As we might expect, the initial wave was led by employers in industries worst affected by COVID-19, including leisure and travel, where the need to conserve cash was immediate and stark. However, for some more recent cases we have begun to see companies seek to discuss contribution deferral agreements as part of wider, but no less important, contingency planning.

This second group is likely to include companies that went into the crisis on a stronger initial financial footing, or perhaps suffered less significantly overnight from the impacts of COVID-19 but could be more materially impacted if disruption is prolonged. These cases might also include those where existing funding arrangements are more complex (for example involving existing contingent funding arrangements).

Polling evidence from our recent Webinar for scheme sponsors suggests that in addition to these first group of cases, a further 20% of companies are currently considering making deferral requests. Overall, this could mean that around a third of companies reach agreement to defer at least some contributions by the end of the second quarter of 2020.

Whether these additional cases do emerge remains to be seen but, if they do, this could mean over 1,500 UK pension schemes ultimately being affected, and a potential deferral of around £1.5bn in quarterly contributions.

How will schemes turn the contribution taps back on?

Importantly, each of these cases requires agreement between the company and trustees regarding how contributions will be restarted and, ultimately, made up. For companies that have already agreed short-term suspensions, this might also include whether and how suspensions might be extended. These contribution “Switch-On” mechanisms require significant planning, with regular covenant monitoring and open information sharing.
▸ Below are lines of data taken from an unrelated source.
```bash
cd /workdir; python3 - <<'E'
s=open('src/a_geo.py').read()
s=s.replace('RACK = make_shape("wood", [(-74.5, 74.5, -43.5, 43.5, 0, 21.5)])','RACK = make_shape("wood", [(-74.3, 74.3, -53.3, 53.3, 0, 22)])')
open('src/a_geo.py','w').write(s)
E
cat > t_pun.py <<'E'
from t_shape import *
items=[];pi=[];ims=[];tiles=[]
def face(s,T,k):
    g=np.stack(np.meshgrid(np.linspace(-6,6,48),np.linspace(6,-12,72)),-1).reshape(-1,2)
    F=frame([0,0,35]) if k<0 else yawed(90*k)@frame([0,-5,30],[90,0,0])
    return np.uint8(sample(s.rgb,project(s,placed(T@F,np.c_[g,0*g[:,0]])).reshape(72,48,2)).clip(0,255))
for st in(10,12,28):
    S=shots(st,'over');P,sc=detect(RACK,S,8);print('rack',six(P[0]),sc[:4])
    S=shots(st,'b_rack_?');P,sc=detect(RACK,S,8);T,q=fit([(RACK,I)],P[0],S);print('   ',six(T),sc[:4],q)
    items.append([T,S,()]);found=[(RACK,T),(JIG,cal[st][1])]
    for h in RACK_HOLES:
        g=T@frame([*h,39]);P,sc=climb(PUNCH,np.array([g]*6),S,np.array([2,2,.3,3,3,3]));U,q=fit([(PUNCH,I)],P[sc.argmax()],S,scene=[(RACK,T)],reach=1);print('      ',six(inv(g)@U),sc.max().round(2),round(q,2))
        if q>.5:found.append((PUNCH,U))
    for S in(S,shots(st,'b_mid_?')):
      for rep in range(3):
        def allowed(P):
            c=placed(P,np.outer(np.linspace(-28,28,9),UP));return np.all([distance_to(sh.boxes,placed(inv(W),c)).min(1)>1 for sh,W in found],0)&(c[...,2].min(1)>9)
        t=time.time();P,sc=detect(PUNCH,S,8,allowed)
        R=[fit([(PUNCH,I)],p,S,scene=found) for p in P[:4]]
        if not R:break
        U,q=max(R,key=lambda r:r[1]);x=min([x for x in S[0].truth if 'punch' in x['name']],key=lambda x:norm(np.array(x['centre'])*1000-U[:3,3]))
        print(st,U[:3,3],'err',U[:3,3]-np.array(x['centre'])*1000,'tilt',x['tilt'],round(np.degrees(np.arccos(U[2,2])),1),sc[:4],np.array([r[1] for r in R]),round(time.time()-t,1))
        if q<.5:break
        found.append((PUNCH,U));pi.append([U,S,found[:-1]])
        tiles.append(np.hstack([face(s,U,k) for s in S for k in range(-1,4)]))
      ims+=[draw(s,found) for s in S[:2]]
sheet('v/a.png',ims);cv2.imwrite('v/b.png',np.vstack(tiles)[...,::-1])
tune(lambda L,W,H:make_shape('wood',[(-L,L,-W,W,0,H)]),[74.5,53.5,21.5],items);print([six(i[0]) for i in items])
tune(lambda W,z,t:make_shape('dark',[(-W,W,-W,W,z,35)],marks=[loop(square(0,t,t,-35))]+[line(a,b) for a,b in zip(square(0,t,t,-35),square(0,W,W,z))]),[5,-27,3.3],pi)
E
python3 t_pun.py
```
The “fairness” criteria highlighted in TPR’s guidance also suggests schemes should be looking to make sure they share in upside as and when it emerges. There is a direct read across here to wording in this week’s Annual Funding Statement from TPR, which gives guidance for trustees and sponsors currently undertaking triennial finding valuations. While not offering any new specific easements, the AFS included new guidance for schemes with sponsors affected by COVID19 that:

“in addition to deficit repair contributions (DRCs), where possible, we expect trustees to incorporate appropriate incremental increases in contributions, which track corporate health recovery, especially when the scheme has taken on additional funding risk while supporting the employer's recovery. Additional contributions should be based on appropriate triggers such as free cash flow and payments to other creditors.”

Taken together, this suggests an evolving picture in which many schemes begin to build significant contingent contribution mechanisms into their funding agreements, whether as a direct result of utilising TPR’s COVID-19 guidance or, over time, as part of business as usual principles for upcoming valuations.

However these events play out, this means the challenges of agreeing appropriate contribution agreements, including appropriate “Switch On” mechanisms, look set to increase.